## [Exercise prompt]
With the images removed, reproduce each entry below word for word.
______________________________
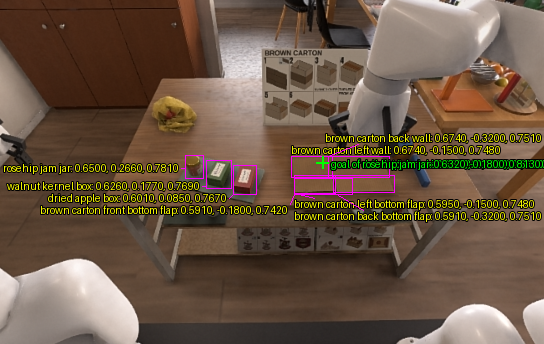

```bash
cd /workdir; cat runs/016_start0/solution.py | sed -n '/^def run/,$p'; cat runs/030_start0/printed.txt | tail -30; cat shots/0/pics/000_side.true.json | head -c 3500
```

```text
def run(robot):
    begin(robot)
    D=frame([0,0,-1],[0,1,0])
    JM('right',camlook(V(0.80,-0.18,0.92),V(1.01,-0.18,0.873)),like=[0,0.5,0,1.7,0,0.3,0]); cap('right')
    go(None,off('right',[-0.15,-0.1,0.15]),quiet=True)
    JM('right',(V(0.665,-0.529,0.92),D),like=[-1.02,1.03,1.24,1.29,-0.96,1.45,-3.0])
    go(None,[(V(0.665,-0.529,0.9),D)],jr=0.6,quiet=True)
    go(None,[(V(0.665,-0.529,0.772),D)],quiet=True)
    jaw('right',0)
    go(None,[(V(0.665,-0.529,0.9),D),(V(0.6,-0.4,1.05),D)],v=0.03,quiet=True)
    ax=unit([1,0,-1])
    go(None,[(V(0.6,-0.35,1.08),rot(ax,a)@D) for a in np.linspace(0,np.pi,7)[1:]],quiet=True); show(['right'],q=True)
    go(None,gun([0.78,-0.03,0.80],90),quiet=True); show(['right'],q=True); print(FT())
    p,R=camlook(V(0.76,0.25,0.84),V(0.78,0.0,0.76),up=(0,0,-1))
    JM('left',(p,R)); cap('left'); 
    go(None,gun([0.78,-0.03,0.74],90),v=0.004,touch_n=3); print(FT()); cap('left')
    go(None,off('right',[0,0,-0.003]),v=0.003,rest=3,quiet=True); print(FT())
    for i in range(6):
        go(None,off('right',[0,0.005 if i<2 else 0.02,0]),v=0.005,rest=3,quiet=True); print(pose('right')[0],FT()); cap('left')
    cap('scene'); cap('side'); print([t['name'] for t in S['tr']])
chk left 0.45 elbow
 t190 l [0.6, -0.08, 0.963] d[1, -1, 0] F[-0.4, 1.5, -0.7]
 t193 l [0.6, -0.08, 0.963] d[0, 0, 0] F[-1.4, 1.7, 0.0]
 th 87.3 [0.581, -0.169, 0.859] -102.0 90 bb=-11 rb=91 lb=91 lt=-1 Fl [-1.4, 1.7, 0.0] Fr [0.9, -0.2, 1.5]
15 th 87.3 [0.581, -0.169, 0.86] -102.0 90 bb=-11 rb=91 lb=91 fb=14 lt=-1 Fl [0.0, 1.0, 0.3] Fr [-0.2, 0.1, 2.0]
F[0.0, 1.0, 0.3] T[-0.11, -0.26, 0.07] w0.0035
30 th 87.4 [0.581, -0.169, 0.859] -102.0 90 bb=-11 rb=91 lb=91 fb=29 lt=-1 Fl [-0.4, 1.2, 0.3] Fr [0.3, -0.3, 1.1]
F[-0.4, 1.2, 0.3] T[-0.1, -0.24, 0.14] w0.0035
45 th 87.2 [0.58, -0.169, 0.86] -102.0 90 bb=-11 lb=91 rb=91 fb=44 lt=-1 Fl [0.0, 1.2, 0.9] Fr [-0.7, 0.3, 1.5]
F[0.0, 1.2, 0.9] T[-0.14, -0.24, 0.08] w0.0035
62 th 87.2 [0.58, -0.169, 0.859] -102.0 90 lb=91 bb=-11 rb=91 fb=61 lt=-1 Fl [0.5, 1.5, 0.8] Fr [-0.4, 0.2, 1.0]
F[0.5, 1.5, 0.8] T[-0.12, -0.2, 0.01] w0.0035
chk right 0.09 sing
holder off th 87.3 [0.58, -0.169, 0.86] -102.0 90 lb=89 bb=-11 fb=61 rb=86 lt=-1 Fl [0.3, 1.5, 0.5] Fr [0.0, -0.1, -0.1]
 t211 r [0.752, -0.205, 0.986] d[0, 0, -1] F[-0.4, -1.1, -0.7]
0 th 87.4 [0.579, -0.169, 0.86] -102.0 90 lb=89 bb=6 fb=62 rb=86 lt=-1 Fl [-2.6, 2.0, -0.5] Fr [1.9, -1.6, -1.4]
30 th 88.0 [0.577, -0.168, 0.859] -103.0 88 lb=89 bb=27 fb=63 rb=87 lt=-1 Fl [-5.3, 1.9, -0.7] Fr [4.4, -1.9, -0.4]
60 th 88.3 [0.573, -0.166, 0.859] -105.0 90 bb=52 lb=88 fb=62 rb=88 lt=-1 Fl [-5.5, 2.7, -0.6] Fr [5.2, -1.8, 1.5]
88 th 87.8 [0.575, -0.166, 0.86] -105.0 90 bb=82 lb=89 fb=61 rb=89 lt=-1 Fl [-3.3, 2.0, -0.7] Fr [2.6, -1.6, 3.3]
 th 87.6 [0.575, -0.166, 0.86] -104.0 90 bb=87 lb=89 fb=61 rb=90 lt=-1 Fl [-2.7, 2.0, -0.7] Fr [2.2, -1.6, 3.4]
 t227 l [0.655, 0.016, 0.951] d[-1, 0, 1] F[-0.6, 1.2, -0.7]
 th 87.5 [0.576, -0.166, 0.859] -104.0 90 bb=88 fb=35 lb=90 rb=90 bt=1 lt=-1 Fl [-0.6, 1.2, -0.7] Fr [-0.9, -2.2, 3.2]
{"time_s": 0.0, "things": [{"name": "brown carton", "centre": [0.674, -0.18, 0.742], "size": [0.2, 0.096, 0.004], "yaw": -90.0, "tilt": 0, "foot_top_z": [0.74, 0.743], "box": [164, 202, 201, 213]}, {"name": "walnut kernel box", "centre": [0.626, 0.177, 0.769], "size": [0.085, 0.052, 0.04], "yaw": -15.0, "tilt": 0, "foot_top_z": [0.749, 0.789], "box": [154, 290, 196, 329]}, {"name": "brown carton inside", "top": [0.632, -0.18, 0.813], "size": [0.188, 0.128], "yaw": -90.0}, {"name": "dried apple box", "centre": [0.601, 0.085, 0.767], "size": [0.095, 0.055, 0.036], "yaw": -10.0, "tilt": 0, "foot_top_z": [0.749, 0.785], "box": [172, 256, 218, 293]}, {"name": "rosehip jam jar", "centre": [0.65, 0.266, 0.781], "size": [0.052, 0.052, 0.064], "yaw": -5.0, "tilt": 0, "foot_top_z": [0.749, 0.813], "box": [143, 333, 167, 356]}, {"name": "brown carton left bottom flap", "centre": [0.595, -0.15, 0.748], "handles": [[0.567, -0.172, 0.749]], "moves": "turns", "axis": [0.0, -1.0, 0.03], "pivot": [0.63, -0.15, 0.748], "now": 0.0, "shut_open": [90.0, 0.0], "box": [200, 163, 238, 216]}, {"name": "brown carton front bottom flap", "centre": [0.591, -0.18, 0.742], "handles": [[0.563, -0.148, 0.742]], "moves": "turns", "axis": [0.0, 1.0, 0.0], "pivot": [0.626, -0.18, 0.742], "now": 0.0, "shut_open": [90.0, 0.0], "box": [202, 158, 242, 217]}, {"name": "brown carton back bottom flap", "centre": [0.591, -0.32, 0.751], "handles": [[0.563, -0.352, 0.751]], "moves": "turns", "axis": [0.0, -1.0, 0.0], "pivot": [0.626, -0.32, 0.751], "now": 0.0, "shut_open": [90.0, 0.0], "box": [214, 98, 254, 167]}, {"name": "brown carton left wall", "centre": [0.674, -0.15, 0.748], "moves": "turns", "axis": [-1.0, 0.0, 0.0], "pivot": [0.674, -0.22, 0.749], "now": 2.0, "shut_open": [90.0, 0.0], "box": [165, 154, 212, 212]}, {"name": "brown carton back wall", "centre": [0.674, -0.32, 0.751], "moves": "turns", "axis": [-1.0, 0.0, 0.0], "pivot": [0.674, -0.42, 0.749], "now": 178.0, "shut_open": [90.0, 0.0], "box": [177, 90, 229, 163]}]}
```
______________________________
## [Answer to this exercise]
```bash
cd /workdir; cat runs/016_start0/solution.py | sed -n '/^def run/,$p'; cat runs/030_start0/printed.txt | tail -30; cat shots/0/pics/000_side.true.json | head -c 3500
```

```text
def run(robot):
    begin(robot)
    D=frame([0,0,-1],[0,1,0])
    JM('right',camlook(V(0.80,-0.18,0.92),V(1.01,-0.18,0.873)),like=[0,0.5,0,1.7,0,0.3,0]); cap('right')
    go(None,off('right',[-0.15,-0.1,0.15]),quiet=True)
    JM('right',(V(0.665,-0.529,0.92),D),like=[-1.02,1.03,1.24,1.29,-0.96,1.45,-3.0])
    go(None,[(V(0.665,-0.529,0.9),D)],jr=0.6,quiet=True)
    go(None,[(V(0.665,-0.529,0.772),D)],quiet=True)
    jaw('right',0)
    go(None,[(V(0.665,-0.529,0.9),D),(V(0.6,-0.4,1.05),D)],v=0.03,quiet=True)
    ax=unit([1,0,-1])
    go(None,[(V(0.6,-0.35,1.08),rot(ax,a)@D) for a in np.linspace(0,np.pi,7)[1:]],quiet=True); show(['right'],q=True)
    go(None,gun([0.78,-0.03,0.80],90),quiet=True); show(['right'],q=True); print(FT())
    p,R=camlook(V(0.76,0.25,0.84),V(0.78,0.0,0.76),up=(0,0,-1))
    JM('left',(p,R)); cap('left'); 
    go(None,gun([0.78,-0.03,0.74],90),v=0.004,touch_n=3); print(FT()); cap('left')
    go(None,off('right',[0,0,-0.003]),v=0.003,rest=3,quiet=True); print(FT())
    for i in range(6):
        go(None,off('right',[0,0.005 if i<2 else 0.02,0]),v=0.005,rest=3,quiet=True); print(pose('right')[0],FT()); cap('left')
    cap('scene'); cap('side'); print([t['name'] for t in S['tr']])
chk left 0.45 elbow
 t190 l [0.6, -0.08, 0.963] d[1, -1, 0] F[-0.4, 1.5, -0.7]
 t193 l [0.6, -0.08, 0.963] d[0, 0, 0] F[-1.4, 1.7, 0.0]
 th 87.3 [0.581, -0.169, 0.859] -102.0 90 bb=-11 rb=91 lb=91 lt=-1 Fl [-1.4, 1.7, 0.0] Fr [0.9, -0.2, 1.5]
15 th 87.3 [0.581, -0.169, 0.86] -102.0 90 bb=-11 rb=91 lb=91 fb=14 lt=-1 Fl [0.0, 1.0, 0.3] Fr [-0.2, 0.1, 2.0]
F[0.0, 1.0, 0.3] T[-0.11, -0.26, 0.07] w0.0035
30 th 87.4 [0.581, -0.169, 0.859] -102.0 90 bb=-11 rb=91 lb=91 fb=29 lt=-1 Fl [-0.4, 1.2, 0.3] Fr [0.3, -0.3, 1.1]
F[-0.4, 1.2, 0.3] T[-0.1, -0.24, 0.14] w0.0035
45 th 87.2 [0.58, -0.169, 0.86] -102.0 90 bb=-11 lb=91 rb=91 fb=44 lt=-1 Fl [0.0, 1.2, 0.9] Fr [-0.7, 0.3, 1.5]
F[0.0, 1.2, 0.9] T[-0.14, -0.24, 0.08] w0.0035
62 th 87.2 [0.58, -0.169, 0.859] -102.0 90 lb=91 bb=-11 rb=91 fb=61 lt=-1 Fl [0.5, 1.5, 0.8] Fr [-0.4, 0.2, 1.0]
F[0.5, 1.5, 0.8] T[-0.12, -0.2, 0.01] w0.0035
chk right 0.09 sing
holder off th 87.3 [0.58, -0.169, 0.86] -102.0 90 lb=89 bb=-11 fb=61 rb=86 lt=-1 Fl [0.3, 1.5, 0.5] Fr [0.0, -0.1, -0.1]
 t211 r [0.752, -0.205, 0.986] d[0, 0, -1] F[-0.4, -1.1, -0.7]
0 th 87.4 [0.579, -0.169, 0.86] -102.0 90 lb=89 bb=6 fb=62 rb=86 lt=-1 Fl [-2.6, 2.0, -0.5] Fr [1.9, -1.6, -1.4]
30 th 88.0 [0.577, -0.168, 0.859] -103.0 88 lb=89 bb=27 fb=63 rb=87 lt=-1 Fl [-5.3, 1.9, -0.7] Fr [4.4, -1.9, -0.4]
60 th 88.3 [0.573, -0.166, 0.859] -105.0 90 bb=52 lb=88 fb=62 rb=88 lt=-1 Fl [-5.5, 2.7, -0.6] Fr [5.2, -1.8, 1.5]
88 th 87.8 [0.575, -0.166, 0.86] -105.0 90 bb=82 lb=89 fb=61 rb=89 lt=-1 Fl [-3.3, 2.0, -0.7] Fr [2.6, -1.6, 3.3]
 th 87.6 [0.575, -0.166, 0.86] -104.0 90 bb=87 lb=89 fb=61 rb=90 lt=-1 Fl [-2.7, 2.0, -0.7] Fr [2.2, -1.6, 3.4]
 t227 l [0.655, 0.016, 0.951] d[-1, 0, 1] F[-0.6, 1.2, -0.7]
 th 87.5 [0.576, -0.166, 0.859] -104.0 90 bb=88 fb=35 lb=90 rb=90 bt=1 lt=-1 Fl [-0.6, 1.2, -0.7] Fr [-0.9, -2.2, 3.2]
{"time_s": 0.0, "things": [{"name": "brown carton", "centre": [0.674, -0.18, 0.742], "size": [0.2, 0.096, 0.004], "yaw": -90.0, "tilt": 0, "foot_top_z": [0.74, 0.743], "box": [164, 202, 201, 213]}, {"name": "walnut kernel box", "centre": [0.626, 0.177, 0.769], "size": [0.085, 0.052, 0.04], "yaw": -15.0, "tilt": 0, "foot_top_z": [0.749, 0.789], "box": [154, 290, 196, 329]}, {"name": "brown carton inside", "top": [0.632, -0.18, 0.813], "size": [0.188, 0.128], "yaw": -90.0}, {"name": "dried apple box", "centre": [0.601, 0.085, 0.767], "size": [0.095, 0.055, 0.036], "yaw": -10.0, "tilt": 0, "foot_top_z": [0.749, 0.785], "box": [172, 256, 218, 293]}, {"name": "rosehip jam jar", "centre": [0.65, 0.266, 0.781], "size": [0.052, 0.052, 0.064], "yaw": -5.0, "tilt": 0, "foot_top_z": [0.749, 0.813], "box": [143, 333, 167, 356]}, {"name": "brown carton left bottom flap", "centre": [0.595, -0.15, 0.748], "handles": [[0.567, -0.172, 0.749]], "moves": "turns", "axis": [0.0, -1.0, 0.03], "pivot": [0.63, -0.15, 0.748], "now": 0.0, "shut_open": [90.0, 0.0], "box": [200, 163, 238, 216]}, {"name": "brown carton front bottom flap", "centre": [0.591, -0.18, 0.742], "handles": [[0.563, -0.148, 0.742]], "moves": "turns", "axis": [0.0, 1.0, 0.0], "pivot": [0.626, -0.18, 0.742], "now": 0.0, "shut_open": [90.0, 0.0], "box": [202, 158, 242, 217]}, {"name": "brown carton back bottom flap", "centre": [0.591, -0.32, 0.751], "handles": [[0.563, -0.352, 0.751]], "moves": "turns", "axis": [0.0, -1.0, 0.0], "pivot": [0.626, -0.32, 0.751], "now": 0.0, "shut_open": [90.0, 0.0], "box": [214, 98, 254, 167]}, {"name": "brown carton left wall", "centre": [0.674, -0.15, 0.748], "moves": "turns", "axis": [-1.0, 0.0, 0.0], "pivot": [0.674, -0.22, 0.749], "now": 2.0, "shut_open": [90.0, 0.0], "box": [165, 154, 212, 212]}, {"name": "brown carton back wall", "centre": [0.674, -0.32, 0.751], "moves": "turns", "axis": [-1.0, 0.0, 0.0], "pivot": [0.674, -0.42, 0.749], "now": 178.0, "shut_open": [90.0, 0.0], "box": [177, 90, 229, 163]}]}
```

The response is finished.